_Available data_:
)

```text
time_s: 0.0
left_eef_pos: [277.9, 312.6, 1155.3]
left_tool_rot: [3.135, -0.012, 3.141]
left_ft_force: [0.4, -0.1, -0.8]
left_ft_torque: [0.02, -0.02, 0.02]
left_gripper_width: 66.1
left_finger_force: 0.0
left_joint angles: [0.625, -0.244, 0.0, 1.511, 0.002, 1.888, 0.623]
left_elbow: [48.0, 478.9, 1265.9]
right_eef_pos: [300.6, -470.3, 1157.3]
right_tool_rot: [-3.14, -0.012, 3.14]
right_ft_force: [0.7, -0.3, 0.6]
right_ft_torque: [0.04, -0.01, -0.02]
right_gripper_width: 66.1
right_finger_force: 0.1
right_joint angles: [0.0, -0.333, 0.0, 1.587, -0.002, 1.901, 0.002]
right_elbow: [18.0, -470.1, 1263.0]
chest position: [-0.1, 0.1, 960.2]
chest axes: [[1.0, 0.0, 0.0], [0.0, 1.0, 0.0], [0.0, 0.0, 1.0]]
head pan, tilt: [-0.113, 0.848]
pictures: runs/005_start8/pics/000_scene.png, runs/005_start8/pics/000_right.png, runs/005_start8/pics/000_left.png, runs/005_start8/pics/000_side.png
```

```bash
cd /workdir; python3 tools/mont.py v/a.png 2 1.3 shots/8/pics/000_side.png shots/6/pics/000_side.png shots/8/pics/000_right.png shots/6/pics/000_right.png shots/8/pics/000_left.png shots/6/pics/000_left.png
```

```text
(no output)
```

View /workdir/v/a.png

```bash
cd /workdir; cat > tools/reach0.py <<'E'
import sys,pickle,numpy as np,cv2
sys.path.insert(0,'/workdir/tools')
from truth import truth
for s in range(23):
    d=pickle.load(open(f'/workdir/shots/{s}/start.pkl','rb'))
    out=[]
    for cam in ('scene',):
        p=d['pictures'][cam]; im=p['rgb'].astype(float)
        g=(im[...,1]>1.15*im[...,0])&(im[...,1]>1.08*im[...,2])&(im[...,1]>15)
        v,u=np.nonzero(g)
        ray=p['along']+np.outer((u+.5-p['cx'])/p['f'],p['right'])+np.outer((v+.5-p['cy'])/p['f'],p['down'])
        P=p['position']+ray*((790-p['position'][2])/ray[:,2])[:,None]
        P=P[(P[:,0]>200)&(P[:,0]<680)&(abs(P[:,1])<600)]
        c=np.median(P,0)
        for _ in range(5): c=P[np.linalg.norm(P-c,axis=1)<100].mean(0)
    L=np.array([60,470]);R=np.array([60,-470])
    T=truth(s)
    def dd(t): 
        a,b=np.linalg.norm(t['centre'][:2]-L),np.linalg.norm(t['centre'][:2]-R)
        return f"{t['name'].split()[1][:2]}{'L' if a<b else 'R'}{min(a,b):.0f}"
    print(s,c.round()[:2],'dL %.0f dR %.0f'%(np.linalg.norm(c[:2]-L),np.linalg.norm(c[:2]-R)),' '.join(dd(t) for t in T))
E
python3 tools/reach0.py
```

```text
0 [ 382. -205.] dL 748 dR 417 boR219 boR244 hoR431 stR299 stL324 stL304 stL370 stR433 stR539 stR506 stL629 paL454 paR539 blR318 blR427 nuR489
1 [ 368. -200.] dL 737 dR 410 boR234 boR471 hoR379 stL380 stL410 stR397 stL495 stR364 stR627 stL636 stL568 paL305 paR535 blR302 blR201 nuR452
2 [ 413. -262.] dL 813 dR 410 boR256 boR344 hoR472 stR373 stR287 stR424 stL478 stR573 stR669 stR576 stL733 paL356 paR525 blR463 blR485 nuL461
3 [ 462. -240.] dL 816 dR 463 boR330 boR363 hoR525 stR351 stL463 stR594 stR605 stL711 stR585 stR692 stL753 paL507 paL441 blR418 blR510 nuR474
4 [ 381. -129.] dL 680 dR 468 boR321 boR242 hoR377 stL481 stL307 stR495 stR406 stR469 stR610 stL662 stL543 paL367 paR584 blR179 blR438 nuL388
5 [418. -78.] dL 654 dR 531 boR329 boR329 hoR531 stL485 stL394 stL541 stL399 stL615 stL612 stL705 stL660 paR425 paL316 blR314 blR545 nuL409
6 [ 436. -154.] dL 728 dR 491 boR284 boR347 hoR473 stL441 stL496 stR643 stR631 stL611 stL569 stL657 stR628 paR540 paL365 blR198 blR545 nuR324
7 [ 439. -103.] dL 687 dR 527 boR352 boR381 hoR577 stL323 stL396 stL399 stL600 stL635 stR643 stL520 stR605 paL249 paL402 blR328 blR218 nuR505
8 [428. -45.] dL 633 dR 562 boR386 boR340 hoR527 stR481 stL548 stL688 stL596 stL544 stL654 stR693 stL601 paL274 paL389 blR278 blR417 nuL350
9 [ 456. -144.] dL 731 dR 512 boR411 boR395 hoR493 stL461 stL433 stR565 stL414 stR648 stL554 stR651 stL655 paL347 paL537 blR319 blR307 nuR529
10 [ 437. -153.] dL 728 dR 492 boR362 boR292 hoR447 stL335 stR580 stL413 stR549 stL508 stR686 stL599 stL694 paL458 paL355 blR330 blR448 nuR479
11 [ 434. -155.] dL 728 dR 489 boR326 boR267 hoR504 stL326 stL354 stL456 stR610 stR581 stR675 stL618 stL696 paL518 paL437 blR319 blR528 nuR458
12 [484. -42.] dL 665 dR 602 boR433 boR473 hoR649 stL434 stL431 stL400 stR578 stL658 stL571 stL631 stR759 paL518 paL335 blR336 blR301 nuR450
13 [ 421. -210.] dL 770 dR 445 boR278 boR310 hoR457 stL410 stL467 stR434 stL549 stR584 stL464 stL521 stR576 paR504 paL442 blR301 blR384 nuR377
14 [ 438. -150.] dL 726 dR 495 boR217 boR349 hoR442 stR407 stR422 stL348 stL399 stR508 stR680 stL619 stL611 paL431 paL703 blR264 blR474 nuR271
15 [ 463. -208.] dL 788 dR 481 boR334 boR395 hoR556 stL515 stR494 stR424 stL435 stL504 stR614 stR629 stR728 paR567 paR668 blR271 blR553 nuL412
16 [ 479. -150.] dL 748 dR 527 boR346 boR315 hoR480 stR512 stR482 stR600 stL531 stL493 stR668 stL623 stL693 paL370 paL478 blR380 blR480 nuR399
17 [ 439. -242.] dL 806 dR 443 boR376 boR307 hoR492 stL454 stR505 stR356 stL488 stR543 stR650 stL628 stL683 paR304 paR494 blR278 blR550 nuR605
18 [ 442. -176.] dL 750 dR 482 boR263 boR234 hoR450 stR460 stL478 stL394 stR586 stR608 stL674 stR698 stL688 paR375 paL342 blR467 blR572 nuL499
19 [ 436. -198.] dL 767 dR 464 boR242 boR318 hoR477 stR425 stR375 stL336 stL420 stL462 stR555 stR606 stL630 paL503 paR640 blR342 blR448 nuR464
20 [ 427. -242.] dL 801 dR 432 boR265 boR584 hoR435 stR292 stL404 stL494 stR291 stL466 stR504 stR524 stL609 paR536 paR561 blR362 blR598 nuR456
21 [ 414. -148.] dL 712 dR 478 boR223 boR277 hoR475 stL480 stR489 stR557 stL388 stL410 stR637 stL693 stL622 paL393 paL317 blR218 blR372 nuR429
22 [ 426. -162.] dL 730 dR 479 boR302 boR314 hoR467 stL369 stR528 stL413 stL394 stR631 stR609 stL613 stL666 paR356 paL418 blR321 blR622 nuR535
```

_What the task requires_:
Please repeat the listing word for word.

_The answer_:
)

```text
time_s: 0.0
left_eef_pos: [277.9, 312.6, 1155.3]
left_tool_rot: [3.135, -0.012, 3.141]
left_ft_force: [0.4, -0.1, -0.8]
left_ft_torque: [0.02, -0.02, 0.02]
left_gripper_width: 66.1
left_finger_force: 0.0
left_joint angles: [0.625, -0.244, 0.0, 1.511, 0.002, 1.888, 0.623]
left_elbow: [48.0, 478.9, 1265.9]
right_eef_pos: [300.6, -470.3, 1157.3]
right_tool_rot: [-3.14, -0.012, 3.14]
right_ft_force: [0.7, -0.3, 0.6]
right_ft_torque: [0.04, -0.01, -0.02]
right_gripper_width: 66.1
right_finger_force: 0.1
right_joint angles: [0.0, -0.333, 0.0, 1.587, -0.002, 1.901, 0.002]
right_elbow: [18.0, -470.1, 1263.0]
chest position: [-0.1, 0.1, 960.2]
chest axes: [[1.0, 0.0, 0.0], [0.0, 1.0, 0.0], [0.0, 0.0, 1.0]]
head pan, tilt: [-0.113, 0.848]
pictures: runs/005_start8/pics/000_scene.png, runs/005_start8/pics/000_right.png, runs/005_start8/pics/000_left.png, runs/005_start8/pics/000_side.png
```

```bash
cd /workdir; python3 tools/mont.py v/a.png 2 1.3 shots/8/pics/000_side.png shots/6/pics/000_side.png shots/8/pics/000_right.png shots/6/pics/000_right.png shots/8/pics/000_left.png shots/6/pics/000_left.png
```

```text
(no output)
```

View /workdir/v/a.png

```bash
cd /workdir; cat > tools/reach0.py <<'E'
import sys,pickle,numpy as np,cv2
sys.path.insert(0,'/workdir/tools')
from truth import truth
for s in range(23):
    d=pickle.load(open(f'/workdir/shots/{s}/start.pkl','rb'))
    out=[]
    for cam in ('scene',):
        p=d['pictures'][cam]; im=p['rgb'].astype(float)
        g=(im[...,1]>1.15*im[...,0])&(im[...,1]>1.08*im[...,2])&(im[...,1]>15)
        v,u=np.nonzero(g)
        ray=p['along']+np.outer((u+.5-p['cx'])/p['f'],p['right'])+np.outer((v+.5-p['cy'])/p['f'],p['down'])
        P=p['position']+ray*((790-p['position'][2])/ray[:,2])[:,None]
        P=P[(P[:,0]>200)&(P[:,0]<680)&(abs(P[:,1])<600)]
        c=np.median(P,0)
        for _ in range(5): c=P[np.linalg.norm(P-c,axis=1)<100].mean(0)
    L=np.array([60,470]);R=np.array([60,-470])
    T=truth(s)
    def dd(t): 
        a,b=np.linalg.norm(t['centre'][:2]-L),np.linalg.norm(t['centre'][:2]-R)
        return f"{t['name'].split()[1][:2]}{'L' if a<b else 'R'}{min(a,b):.0f}"
    print(s,c.round()[:2],'dL %.0f dR %.0f'%(np.linalg.norm(c[:2]-L),np.linalg.norm(c[:2]-R)),' '.join(dd(t) for t in T))
E
python3 tools/reach0.py
```

```text
0 [ 382. -205.] dL 748 dR 417 boR219 boR244 hoR431 stR299 stL324 stL304 stL370 stR433 stR539 stR506 stL629 paL454 paR539 blR318 blR427 nuR489
1 [ 368. -200.] dL 737 dR 410 boR234 boR471 hoR379 stL380 stL410 stR397 stL495 stR364 stR627 stL636 stL568 paL305 paR535 blR302 blR201 nuR452
2 [ 413. -262.] dL 813 dR 410 boR256 boR344 hoR472 stR373 stR287 stR424 stL478 stR573 stR669 stR576 stL733 paL356 paR525 blR463 blR485 nuL461
3 [ 462. -240.] dL 816 dR 463 boR330 boR363 hoR525 stR351 stL463 stR594 stR605 stL711 stR585 stR692 stL753 paL507 paL441 blR418 blR510 nuR474
4 [ 381. -129.] dL 680 dR 468 boR321 boR242 hoR377 stL481 stL307 stR495 stR406 stR469 stR610 stL662 stL543 paL367 paR584 blR179 blR438 nuL388
5 [418. -78.] dL 654 dR 531 boR329 boR329 hoR531 stL485 stL394 stL541 stL399 stL615 stL612 stL705 stL660 paR425 paL316 blR314 blR545 nuL409
6 [ 436. -154.] dL 728 dR 491 boR284 boR347 hoR473 stL441 stL496 stR643 stR631 stL611 stL569 stL657 stR628 paR540 paL365 blR198 blR545 nuR324
7 [ 439. -103.] dL 687 dR 527 boR352 boR381 hoR577 stL323 stL396 stL399 stL600 stL635 stR643 stL520 stR605 paL249 paL402 blR328 blR218 nuR505
8 [428. -45.] dL 633 dR 562 boR386 boR340 hoR527 stR481 stL548 stL688 stL596 stL544 stL654 stR693 stL601 paL274 paL389 blR278 blR417 nuL350
9 [ 456. -144.] dL 731 dR 512 boR411 boR395 hoR493 stL461 stL433 stR565 stL414 stR648 stL554 stR651 stL655 paL347 paL537 blR319 blR307 nuR529
10 [ 437. -153.] dL 728 dR 492 boR362 boR292 hoR447 stL335 stR580 stL413 stR549 stL508 stR686 stL599 stL694 paL458 paL355 blR330 blR448 nuR479
11 [ 434. -155.] dL 728 dR 489 boR326 boR267 hoR504 stL326 stL354 stL456 stR610 stR581 stR675 stL618 stL696 paL518 paL437 blR319 blR528 nuR458
12 [484. -42.] dL 665 dR 602 boR433 boR473 hoR649 stL434 stL431 stL400 stR578 stL658 stL571 stL631 stR759 paL518 paL335 blR336 blR301 nuR450
13 [ 421. -210.] dL 770 dR 445 boR278 boR310 hoR457 stL410 stL467 stR434 stL549 stR584 stL464 stL521 stR576 paR504 paL442 blR301 blR384 nuR377
14 [ 438. -150.] dL 726 dR 495 boR217 boR349 hoR442 stR407 stR422 stL348 stL399 stR508 stR680 stL619 stL611 paL431 paL703 blR264 blR474 nuR271
15 [ 463. -208.] dL 788 dR 481 boR334 boR395 hoR556 stL515 stR494 stR424 stL435 stL504 stR614 stR629 stR728 paR567 paR668 blR271 blR553 nuL412
16 [ 479. -150.] dL 748 dR 527 boR346 boR315 hoR480 stR512 stR482 stR600 stL531 stL493 stR668 stL623 stL693 paL370 paL478 blR380 blR480 nuR399
17 [ 439. -242.] dL 806 dR 443 boR376 boR307 hoR492 stL454 stR505 stR356 stL488 stR543 stR650 stL628 stL683 paR304 paR494 blR278 blR550 nuR605
18 [ 442. -176.] dL 750 dR 482 boR263 boR234 hoR450 stR460 stL478 stL394 stR586 stR608 stL674 stR698 stL688 paR375 paL342 blR467 blR572 nuL499
19 [ 436. -198.] dL 767 dR 464 boR242 boR318 hoR477 stR425 stR375 stL336 stL420 stL462 stR555 stR606 stL630 paL503 paR640 blR342 blR448 nuR464
20 [ 427. -242.] dL 801 dR 432 boR265 boR584 hoR435 stR292 stL404 stL494 stR291 stL466 stR504 stR524 stL609 paR536 paR561 blR362 blR598 nuR456
21 [ 414. -148.] dL 712 dR 478 boR223 boR277 hoR475 stL480 stR489 stR557 stL388 stL410 stR637 stL693 stL622 paL393 paL317 blR218 blR372 nuR429
22 [ 426. -162.] dL 730 dR 479 boR302 boR314 hoR467 stL369 stR528 stL413 stL394 stR631 stR609 stL613 stL666 paR356 paL418 blR321 blR622 nuR535
```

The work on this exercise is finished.